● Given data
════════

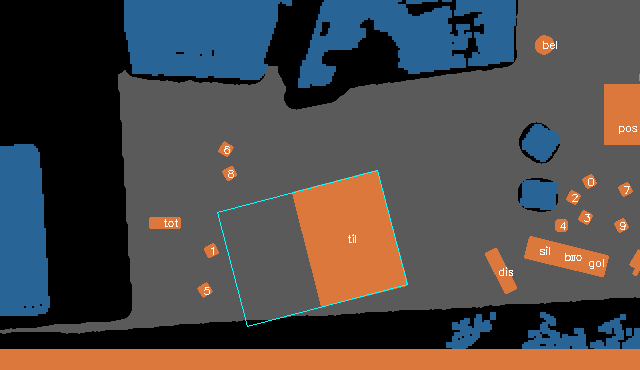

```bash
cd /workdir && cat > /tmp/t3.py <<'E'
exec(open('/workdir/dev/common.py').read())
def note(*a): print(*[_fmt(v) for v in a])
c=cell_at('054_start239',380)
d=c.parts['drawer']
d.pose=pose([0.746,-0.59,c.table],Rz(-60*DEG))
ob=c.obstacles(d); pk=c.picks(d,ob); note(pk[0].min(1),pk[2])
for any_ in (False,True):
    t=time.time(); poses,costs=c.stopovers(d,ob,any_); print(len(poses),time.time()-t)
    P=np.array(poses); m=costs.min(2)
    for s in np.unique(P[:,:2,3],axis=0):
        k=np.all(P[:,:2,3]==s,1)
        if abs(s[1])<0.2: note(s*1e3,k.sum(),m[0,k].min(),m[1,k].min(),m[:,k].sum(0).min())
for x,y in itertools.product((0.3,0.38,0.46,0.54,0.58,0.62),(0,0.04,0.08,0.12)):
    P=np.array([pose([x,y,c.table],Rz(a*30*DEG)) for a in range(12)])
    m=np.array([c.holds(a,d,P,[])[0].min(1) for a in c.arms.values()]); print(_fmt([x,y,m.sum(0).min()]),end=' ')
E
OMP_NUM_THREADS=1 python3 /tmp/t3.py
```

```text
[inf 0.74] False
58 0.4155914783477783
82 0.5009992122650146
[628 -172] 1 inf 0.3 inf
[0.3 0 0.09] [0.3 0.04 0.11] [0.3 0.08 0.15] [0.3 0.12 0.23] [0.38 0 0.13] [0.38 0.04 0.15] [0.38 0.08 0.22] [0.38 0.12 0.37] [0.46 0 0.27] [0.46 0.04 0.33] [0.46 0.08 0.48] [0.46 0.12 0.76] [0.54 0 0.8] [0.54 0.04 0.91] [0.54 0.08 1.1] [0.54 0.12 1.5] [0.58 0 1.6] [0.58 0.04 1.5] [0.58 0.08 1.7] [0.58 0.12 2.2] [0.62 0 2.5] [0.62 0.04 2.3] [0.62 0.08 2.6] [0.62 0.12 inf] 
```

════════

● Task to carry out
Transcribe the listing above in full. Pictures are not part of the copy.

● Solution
```bash
cd /workdir && cat > /tmp/t3.py <<'E'
exec(open('/workdir/dev/common.py').read())
def note(*a): print(*[_fmt(v) for v in a])
c=cell_at('054_start239',380)
d=c.parts['drawer']
d.pose=pose([0.746,-0.59,c.table],Rz(-60*DEG))
ob=c.obstacles(d); pk=c.picks(d,ob); note(pk[0].min(1),pk[2])
for any_ in (False,True):
    t=time.time(); poses,costs=c.stopovers(d,ob,any_); print(len(poses),time.time()-t)
    P=np.array(poses); m=costs.min(2)
    for s in np.unique(P[:,:2,3],axis=0):
        k=np.all(P[:,:2,3]==s,1)
        if abs(s[1])<0.2: note(s*1e3,k.sum(),m[0,k].min(),m[1,k].min(),m[:,k].sum(0).min())
for x,y in itertools.product((0.3,0.38,0.46,0.54,0.58,0.62),(0,0.04,0.08,0.12)):
    P=np.array([pose([x,y,c.table],Rz(a*30*DEG)) for a in range(12)])
    m=np.array([c.holds(a,d,P,[])[0].min(1) for a in c.arms.values()]); print(_fmt([x,y,m.sum(0).min()]),end=' ')
E
OMP_NUM_THREADS=1 python3 /tmp/t3.py
```

```text
[inf 0.74] False
58 0.4155914783477783
82 0.5009992122650146
[628 -172] 1 inf 0.3 inf
[0.3 0 0.09] [0.3 0.04 0.11] [0.3 0.08 0.15] [0.3 0.12 0.23] [0.38 0 0.13] [0.38 0.04 0.15] [0.38 0.08 0.22] [0.38 0.12 0.37] [0.46 0 0.27] [0.46 0.04 0.33] [0.46 0.08 0.48] [0.46 0.12 0.76] [0.54 0 0.8] [0.54 0.04 0.91] [0.54 0.08 1.1] [0.54 0.12 1.5] [0.58 0 1.6] [0.58 0.04 1.5] [0.58 0.08 1.7] [0.58 0.12 2.2] [0.62 0 2.5] [0.62 0.04 2.3] [0.62 0.08 2.6] [0.62 0.12 inf] 
```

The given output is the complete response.